Infortuné ! à quel âge m’attendaient et l’amour, et la jalousie, et l’égarement, et la perfidie, et les faux serments, et les larmes de rage, et les serrements de cœur, et les soupirs sanglotés, et la cruelle insomnie, et les transports de douleur, et les chagrins, et le brisement de l’âme, et l’horrible désespoir !… Mais hélas ! qui n’y eût été pris comme moi !… O toi, qui as passé l’âge de plaire, et qui regardes encore avec plaisir une fille à l’œil doux et modeste. Insensé ! fuis ! que crois-tu trouver dans son cœur ? l’inconstance, le mépris, le dégoût, le désir de te tromper, l’effronterie pour braver tes reproches !… Telle fut Elisabeth Sara Lee : telle fut la fille que je crus tendre, douce, reconnaissante, aimable, sincère, constante, fidèle !…

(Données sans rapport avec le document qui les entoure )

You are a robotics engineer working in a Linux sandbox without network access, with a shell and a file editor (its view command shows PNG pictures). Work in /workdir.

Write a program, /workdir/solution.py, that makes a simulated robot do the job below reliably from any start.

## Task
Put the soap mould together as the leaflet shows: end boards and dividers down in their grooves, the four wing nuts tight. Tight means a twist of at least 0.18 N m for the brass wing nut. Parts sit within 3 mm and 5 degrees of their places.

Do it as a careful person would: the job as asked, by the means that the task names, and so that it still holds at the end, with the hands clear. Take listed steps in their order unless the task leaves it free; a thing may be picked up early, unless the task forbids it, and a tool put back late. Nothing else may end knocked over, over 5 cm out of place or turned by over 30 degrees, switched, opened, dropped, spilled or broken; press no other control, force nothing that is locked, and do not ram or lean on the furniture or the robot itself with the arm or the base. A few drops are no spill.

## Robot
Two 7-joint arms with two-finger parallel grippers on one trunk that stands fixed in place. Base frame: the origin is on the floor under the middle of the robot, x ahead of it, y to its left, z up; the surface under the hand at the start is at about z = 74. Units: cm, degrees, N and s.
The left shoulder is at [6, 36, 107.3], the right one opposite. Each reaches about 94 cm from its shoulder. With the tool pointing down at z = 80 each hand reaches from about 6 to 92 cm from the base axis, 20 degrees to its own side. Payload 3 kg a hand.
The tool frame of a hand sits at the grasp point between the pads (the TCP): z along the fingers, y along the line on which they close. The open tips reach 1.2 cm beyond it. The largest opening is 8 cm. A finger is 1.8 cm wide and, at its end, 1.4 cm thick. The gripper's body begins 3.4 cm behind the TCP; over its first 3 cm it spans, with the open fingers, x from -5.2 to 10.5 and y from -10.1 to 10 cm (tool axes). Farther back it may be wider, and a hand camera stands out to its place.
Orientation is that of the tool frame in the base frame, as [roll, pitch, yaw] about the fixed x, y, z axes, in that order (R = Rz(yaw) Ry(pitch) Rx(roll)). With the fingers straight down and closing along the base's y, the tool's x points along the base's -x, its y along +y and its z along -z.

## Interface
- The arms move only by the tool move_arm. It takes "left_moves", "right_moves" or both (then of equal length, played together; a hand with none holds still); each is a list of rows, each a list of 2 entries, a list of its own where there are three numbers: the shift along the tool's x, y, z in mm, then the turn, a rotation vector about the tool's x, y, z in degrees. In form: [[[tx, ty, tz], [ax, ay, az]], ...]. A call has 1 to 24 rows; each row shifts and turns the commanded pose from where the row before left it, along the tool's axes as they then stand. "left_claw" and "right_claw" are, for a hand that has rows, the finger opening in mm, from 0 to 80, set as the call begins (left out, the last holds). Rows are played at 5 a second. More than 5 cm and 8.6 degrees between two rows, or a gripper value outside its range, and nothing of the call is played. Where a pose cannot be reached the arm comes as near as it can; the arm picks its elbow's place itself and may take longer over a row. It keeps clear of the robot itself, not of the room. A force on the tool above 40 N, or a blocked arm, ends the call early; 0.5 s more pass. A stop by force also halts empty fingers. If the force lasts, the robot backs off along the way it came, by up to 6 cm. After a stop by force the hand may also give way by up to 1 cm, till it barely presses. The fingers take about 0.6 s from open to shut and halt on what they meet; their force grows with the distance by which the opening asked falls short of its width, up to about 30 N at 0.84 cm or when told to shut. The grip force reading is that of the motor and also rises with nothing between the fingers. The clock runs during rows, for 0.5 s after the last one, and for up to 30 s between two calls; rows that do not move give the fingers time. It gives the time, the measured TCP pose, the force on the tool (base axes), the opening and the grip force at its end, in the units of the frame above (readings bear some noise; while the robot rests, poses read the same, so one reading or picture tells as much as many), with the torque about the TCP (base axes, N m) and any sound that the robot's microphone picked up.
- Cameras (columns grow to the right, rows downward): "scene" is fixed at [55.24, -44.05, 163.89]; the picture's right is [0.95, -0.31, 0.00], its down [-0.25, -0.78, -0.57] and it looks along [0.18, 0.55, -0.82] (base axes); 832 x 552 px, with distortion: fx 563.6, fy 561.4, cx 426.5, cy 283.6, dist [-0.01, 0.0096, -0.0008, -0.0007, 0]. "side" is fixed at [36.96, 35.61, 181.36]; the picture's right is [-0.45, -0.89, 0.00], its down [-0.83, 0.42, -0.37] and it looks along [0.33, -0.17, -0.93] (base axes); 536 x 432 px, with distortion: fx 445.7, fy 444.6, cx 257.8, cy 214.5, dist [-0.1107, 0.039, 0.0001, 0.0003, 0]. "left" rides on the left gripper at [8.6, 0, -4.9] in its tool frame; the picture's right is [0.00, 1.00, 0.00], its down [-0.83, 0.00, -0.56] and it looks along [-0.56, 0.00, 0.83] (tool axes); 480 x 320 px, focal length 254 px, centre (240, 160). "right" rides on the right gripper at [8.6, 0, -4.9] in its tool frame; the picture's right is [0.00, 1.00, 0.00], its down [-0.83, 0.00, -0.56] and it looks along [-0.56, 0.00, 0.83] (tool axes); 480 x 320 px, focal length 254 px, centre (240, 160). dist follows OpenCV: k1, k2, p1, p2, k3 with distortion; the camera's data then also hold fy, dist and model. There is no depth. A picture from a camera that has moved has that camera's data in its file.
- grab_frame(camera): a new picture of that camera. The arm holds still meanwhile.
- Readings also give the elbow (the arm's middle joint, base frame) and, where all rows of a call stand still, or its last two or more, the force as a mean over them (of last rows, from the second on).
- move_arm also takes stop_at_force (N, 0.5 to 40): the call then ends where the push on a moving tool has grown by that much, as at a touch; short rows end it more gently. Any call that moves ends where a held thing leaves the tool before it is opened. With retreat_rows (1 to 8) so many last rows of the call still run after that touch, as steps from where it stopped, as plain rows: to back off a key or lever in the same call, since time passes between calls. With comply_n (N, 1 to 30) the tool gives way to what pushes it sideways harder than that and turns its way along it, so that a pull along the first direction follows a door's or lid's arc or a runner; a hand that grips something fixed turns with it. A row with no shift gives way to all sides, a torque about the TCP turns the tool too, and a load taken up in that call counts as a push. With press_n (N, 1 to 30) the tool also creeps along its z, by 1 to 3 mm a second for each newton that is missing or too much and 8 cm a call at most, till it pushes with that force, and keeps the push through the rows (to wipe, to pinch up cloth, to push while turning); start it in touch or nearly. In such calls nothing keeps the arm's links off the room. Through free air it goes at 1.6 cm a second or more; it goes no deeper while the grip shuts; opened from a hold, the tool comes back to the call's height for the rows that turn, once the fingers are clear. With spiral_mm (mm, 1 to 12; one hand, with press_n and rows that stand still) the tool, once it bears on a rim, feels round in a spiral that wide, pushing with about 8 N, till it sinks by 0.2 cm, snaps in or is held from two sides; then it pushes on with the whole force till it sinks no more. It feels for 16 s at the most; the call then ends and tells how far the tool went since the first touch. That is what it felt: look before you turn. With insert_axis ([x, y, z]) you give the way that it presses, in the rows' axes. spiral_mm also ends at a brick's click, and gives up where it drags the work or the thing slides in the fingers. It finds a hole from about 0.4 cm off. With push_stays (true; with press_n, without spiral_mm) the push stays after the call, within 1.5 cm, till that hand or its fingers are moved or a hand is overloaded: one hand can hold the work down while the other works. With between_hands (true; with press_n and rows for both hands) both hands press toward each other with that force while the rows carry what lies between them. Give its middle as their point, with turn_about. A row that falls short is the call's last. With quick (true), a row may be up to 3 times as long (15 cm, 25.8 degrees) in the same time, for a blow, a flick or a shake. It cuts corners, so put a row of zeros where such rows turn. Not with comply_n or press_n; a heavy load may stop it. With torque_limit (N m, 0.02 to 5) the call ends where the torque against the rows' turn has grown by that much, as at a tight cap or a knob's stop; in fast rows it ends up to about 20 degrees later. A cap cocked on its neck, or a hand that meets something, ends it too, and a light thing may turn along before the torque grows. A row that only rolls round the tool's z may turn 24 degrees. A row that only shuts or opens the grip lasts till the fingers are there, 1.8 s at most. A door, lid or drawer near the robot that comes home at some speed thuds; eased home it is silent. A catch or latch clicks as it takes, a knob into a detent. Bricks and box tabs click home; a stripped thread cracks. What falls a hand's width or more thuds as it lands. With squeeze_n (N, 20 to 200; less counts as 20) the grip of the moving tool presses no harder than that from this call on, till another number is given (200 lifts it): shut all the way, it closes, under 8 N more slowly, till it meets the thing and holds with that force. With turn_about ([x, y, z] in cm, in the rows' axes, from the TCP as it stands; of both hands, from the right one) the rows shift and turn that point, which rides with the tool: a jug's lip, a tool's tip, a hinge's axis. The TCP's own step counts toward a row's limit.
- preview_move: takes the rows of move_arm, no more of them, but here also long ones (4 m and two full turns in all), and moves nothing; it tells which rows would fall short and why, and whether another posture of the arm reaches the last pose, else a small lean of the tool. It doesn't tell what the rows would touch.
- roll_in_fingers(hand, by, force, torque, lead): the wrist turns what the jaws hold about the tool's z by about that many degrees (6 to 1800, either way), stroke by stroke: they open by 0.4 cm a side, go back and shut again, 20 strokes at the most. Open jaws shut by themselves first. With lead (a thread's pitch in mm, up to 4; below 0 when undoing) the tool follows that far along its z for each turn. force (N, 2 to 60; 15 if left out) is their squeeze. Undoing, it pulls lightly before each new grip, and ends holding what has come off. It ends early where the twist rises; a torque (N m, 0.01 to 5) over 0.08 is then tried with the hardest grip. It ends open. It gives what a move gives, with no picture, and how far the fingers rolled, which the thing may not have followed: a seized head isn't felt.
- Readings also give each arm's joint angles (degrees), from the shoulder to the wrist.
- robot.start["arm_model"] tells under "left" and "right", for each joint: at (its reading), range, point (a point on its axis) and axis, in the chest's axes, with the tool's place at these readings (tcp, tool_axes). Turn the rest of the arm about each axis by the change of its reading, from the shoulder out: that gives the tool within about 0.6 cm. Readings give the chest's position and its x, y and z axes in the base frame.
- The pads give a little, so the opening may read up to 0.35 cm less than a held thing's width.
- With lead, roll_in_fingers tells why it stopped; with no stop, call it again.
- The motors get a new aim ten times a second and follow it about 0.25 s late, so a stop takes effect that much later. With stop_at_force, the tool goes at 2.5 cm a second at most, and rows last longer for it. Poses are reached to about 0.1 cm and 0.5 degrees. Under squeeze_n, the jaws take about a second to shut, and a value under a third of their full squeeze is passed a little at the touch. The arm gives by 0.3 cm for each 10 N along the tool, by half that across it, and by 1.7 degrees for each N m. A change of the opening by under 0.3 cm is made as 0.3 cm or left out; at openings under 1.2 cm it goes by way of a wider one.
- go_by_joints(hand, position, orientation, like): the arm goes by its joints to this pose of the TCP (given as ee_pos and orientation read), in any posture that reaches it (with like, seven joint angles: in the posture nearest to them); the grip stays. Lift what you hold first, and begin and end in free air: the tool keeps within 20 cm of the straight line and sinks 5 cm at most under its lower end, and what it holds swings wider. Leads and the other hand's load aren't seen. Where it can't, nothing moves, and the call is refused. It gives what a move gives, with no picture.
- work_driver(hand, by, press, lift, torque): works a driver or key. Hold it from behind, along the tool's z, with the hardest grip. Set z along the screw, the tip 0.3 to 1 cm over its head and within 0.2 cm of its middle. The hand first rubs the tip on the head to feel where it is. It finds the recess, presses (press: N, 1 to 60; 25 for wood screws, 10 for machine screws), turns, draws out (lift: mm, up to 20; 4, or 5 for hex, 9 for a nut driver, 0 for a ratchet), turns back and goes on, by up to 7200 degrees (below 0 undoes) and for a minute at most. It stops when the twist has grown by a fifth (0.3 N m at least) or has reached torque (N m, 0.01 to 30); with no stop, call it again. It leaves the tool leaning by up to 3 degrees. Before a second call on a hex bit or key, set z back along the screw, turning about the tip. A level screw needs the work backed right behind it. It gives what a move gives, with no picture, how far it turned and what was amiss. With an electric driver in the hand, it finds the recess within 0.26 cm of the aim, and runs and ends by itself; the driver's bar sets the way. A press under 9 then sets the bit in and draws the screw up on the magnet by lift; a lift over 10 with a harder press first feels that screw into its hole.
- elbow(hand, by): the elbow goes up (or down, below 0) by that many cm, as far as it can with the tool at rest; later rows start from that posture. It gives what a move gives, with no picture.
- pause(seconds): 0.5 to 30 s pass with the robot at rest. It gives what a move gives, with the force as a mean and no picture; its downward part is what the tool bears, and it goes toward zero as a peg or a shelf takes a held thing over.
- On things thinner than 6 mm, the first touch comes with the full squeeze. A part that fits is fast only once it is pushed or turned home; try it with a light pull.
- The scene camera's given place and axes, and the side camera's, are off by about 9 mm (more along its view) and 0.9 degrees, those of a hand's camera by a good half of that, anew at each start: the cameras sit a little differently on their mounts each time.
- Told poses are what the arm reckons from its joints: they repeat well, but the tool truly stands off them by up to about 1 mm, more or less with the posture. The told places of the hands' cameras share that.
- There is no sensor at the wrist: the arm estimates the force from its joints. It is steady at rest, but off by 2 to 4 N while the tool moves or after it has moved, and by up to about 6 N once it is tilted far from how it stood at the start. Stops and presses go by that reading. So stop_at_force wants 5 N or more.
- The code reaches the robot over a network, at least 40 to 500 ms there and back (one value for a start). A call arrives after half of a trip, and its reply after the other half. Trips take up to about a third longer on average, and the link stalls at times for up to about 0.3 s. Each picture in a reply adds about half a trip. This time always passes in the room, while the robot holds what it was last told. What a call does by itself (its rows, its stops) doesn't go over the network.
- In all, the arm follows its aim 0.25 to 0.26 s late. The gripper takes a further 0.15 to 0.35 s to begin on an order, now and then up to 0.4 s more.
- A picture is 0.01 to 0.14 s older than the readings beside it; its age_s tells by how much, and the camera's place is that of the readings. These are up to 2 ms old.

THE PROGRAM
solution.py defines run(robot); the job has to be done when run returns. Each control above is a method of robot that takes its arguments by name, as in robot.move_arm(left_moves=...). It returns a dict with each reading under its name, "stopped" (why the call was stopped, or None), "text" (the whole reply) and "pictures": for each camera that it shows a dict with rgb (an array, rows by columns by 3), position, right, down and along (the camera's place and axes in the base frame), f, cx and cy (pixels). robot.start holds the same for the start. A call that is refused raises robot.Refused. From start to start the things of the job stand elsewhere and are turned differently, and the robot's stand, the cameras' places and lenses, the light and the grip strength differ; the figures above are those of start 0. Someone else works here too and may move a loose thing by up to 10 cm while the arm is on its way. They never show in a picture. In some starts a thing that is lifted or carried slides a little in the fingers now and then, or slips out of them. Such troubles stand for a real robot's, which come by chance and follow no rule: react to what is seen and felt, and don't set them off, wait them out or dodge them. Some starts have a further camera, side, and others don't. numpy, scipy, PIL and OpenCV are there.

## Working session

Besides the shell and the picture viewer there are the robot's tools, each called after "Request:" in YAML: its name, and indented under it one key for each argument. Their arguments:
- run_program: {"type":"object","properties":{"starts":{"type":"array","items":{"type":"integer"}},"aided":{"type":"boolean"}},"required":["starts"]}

Je me nomme d’Aigremont, et je suis né en 1734, le 22 novembre[1]. En 1780, j’avais quarante-six ans, et j’aimai ! j’aimai !… Pardonnez, lecteur sévère, je ne suis pas coupable. Si j’ai donné entrée dans mon trop sensible cœur au fatal poison de

  1. « Je vis le jour en 1734, le 22 novembre. » Monsieur Nicolas, p. 1. En réalité Restif est né le 23 octobre.